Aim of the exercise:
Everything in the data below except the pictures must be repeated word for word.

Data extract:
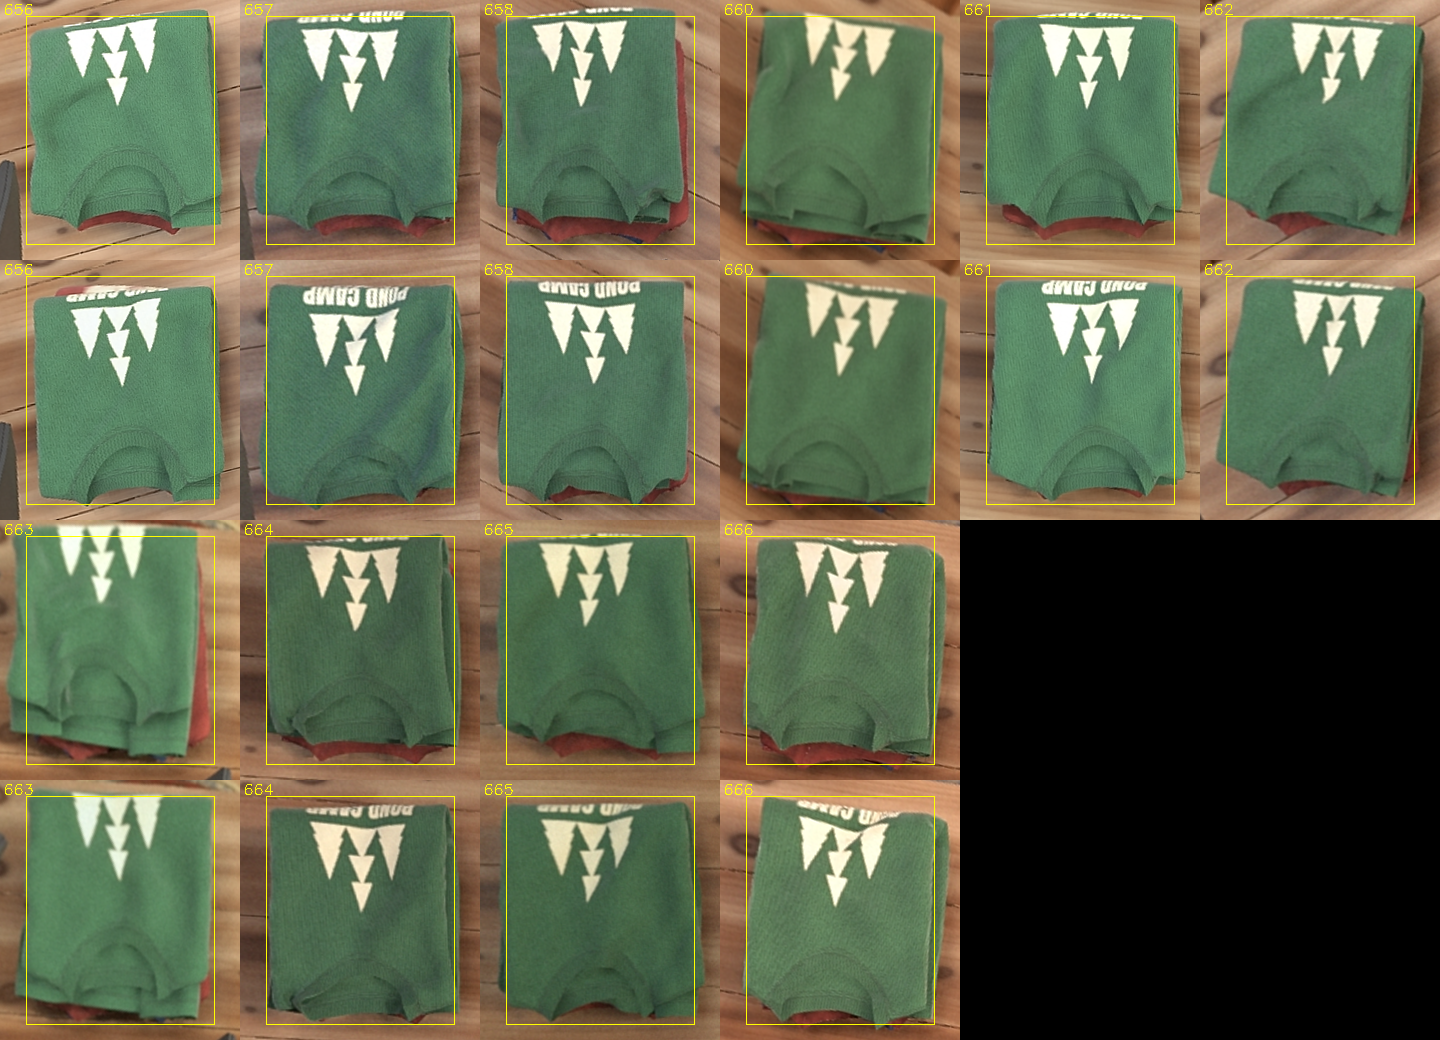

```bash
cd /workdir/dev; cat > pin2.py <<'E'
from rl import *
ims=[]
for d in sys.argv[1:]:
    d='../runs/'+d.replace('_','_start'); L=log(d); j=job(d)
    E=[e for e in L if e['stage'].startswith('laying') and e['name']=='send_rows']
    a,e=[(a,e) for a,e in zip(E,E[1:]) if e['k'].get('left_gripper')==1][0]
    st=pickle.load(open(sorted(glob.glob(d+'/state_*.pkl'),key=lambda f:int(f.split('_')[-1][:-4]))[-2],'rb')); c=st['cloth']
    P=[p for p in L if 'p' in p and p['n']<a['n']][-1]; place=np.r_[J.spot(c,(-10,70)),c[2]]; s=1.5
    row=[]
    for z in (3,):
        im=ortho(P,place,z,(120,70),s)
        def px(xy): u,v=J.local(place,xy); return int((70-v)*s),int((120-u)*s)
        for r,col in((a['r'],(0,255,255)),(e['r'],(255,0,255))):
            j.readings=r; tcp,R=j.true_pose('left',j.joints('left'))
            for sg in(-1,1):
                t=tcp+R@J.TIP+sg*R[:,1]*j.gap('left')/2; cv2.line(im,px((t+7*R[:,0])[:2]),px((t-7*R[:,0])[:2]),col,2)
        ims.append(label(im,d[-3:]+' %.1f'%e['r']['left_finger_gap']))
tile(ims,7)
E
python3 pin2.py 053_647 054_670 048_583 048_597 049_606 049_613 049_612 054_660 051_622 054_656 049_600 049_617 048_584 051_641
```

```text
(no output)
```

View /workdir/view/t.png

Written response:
```bash
cd /workdir/dev; cat > pin2.py <<'E'
from rl import *
ims=[]
for d in sys.argv[1:]:
    d='../runs/'+d.replace('_','_start'); L=log(d); j=job(d)
    E=[e for e in L if e['stage'].startswith('laying') and e['name']=='send_rows']
    a,e=[(a,e) for a,e in zip(E,E[1:]) if e['k'].get('left_gripper')==1][0]
    st=pickle.load(open(sorted(glob.glob(d+'/state_*.pkl'),key=lambda f:int(f.split('_')[-1][:-4]))[-2],'rb')); c=st['cloth']
    P=[p for p in L if 'p' in p and p['n']<a['n']][-1]; place=np.r_[J.spot(c,(-10,70)),c[2]]; s=1.5
    row=[]
    for z in (3,):
        im=ortho(P,place,z,(120,70),s)
        def px(xy): u,v=J.local(place,xy); return int((70-v)*s),int((120-u)*s)
        for r,col in((a['r'],(0,255,255)),(e['r'],(255,0,255))):
            j.readings=r; tcp,R=j.true_pose('left',j.joints('left'))
            for sg in(-1,1):
                t=tcp+R@J.TIP+sg*R[:,1]*j.gap('left')/2; cv2.line(im,px((t+7*R[:,0])[:2]),px((t-7*R[:,0])[:2]),col,2)
        ims.append(label(im,d[-3:]+' %.1f'%e['r']['left_finger_gap']))
tile(ims,7)
E
python3 pin2.py 053_647 054_670 048_583 048_597 049_606 049_613 049_612 054_660 051_622 054_656 049_600 049_617 048_584 051_641
```

```text
(no output)
```

View /workdir/view/t.png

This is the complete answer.